Сначала мне рассказывают о том, что каждый человек, имеющий счастье смотреть телевизионные программы, будь то по телевизору или по телефону, обязан купить на это лицензию. Хорошо, соглашаюсь я с положением вещей, так как почти сразу после этого мне сообщают, что все деньги, полученные от граждан, идут на поддержку БиБиСи. Вот и прекрасно, думаю я, кто-то же должен платить им за работу. Более того, продолжают заваливать меня информацией, всем гражданам свыше семидесяти пяти лет, не надо покупать никакую лицензию, им -- бесплатно. Какие молодцы, совершенно серьезно думаю я. Но, вдруг говорят мне, и это еще не всё! Есть одна, ровно одна категория граждан, которым, вне зависимости от возраста, полагается пятидесяти процентная скидка на лицензию. Передо мной четыре варианта ответа, я мучительно думаю кто эти самые граждане и никак не могу понять каков правильный ответ. Все варианты выглядят несколько удивительными. Я отвечаю наобум -- только для того, чтобы увидеть правильный ответ. И я его вижу -- эта самая щедрая скидка полагается полностью слепым.
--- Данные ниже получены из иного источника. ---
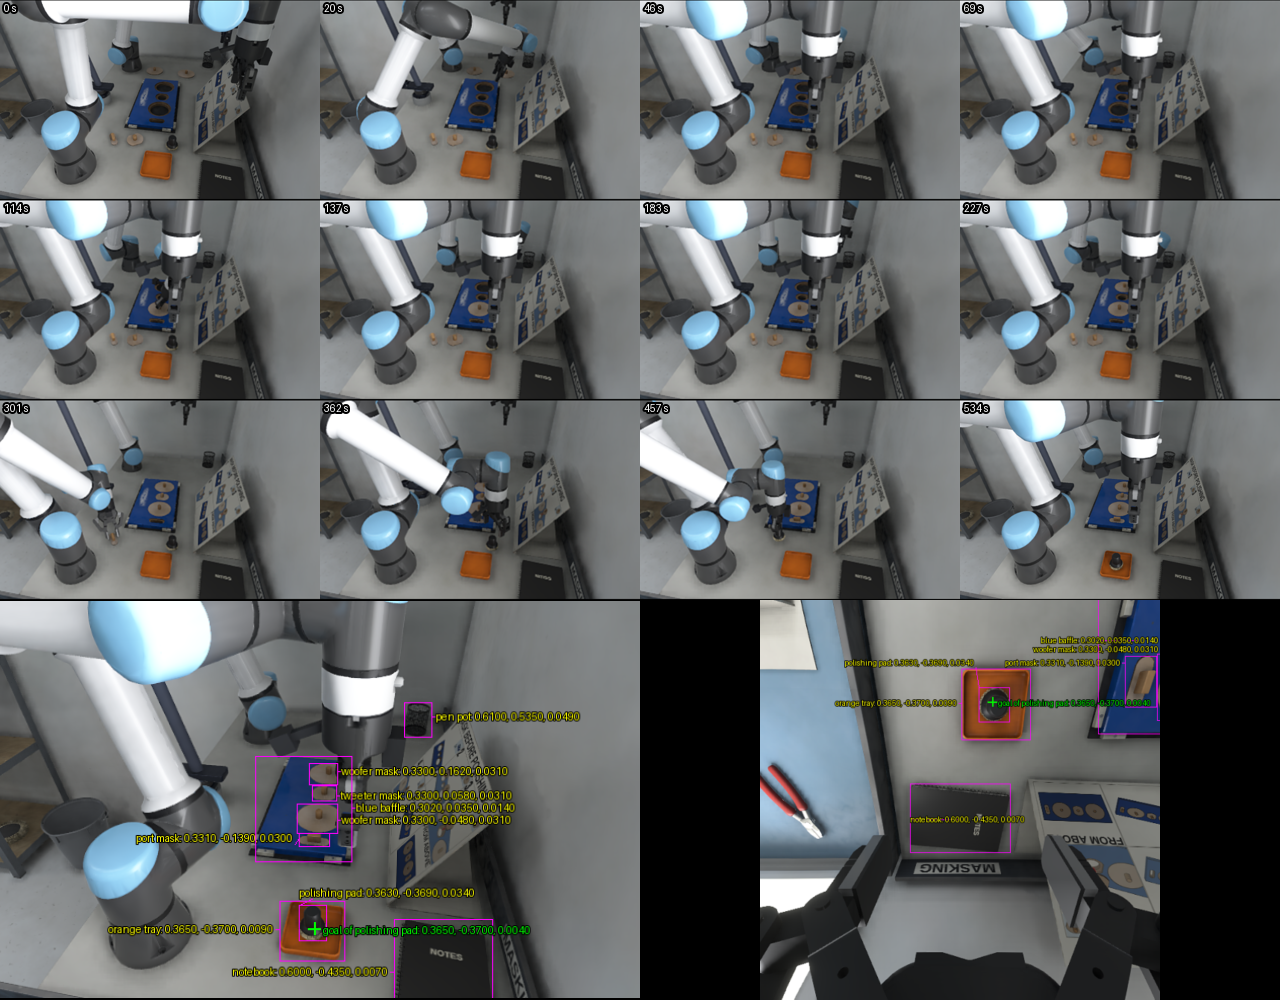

Моя жизнь никогда не будет прежней.
*******
Я еду в метро и смотрю на людей. Метро уже не пустое, всё будто как всегда.
Напротив меня стоит юноша, лет восемнадцати. У него такой маленький размер ноги, что мне кажется, что у нас почти один и тот же размер. Высокий юноша, едва начавший бриться, я всё смотрю на его обувь и постепенно поднимаю взгляд. На его руке огромные, словно башенные, часы. Баланс, думаю я.
Неподалеку сидит молодая женщина. На ней глухое черное платье под горло, поверх которого черная накидка. На ногах ее глухие черные колготки, плавно переходящие в черные лакированные туфли. На голове ее строго стянутый кокон, на сиденье подле стоит темно-коричневая легко узнаваемая сумка. На руках ее маникюр --- длинные ногти, плотно покрытые лаком цвета яркой морской волны. Баланс, думаю я.
Рядом с ней стоит, прислонившись к дверям, молодой человек лет тридцати. У него короткая, почти под ноль, стрижка, у него бицепсы -- они рвутся наружу из-под тонкой футболки и грозятся порвать стискивающие их рукава. У него татуировки от пальцев до самой шеи. На нем серая футболка с черной надписью чемпион, на нем черные кроссовки и черные штаны из непромокаемой, хрустящей на вид, ткани. На штанах, прямо посреди бедер, глубокие карманы, кокетливо обрамленные ярко-розовыми молниями. Баланс, думаю я.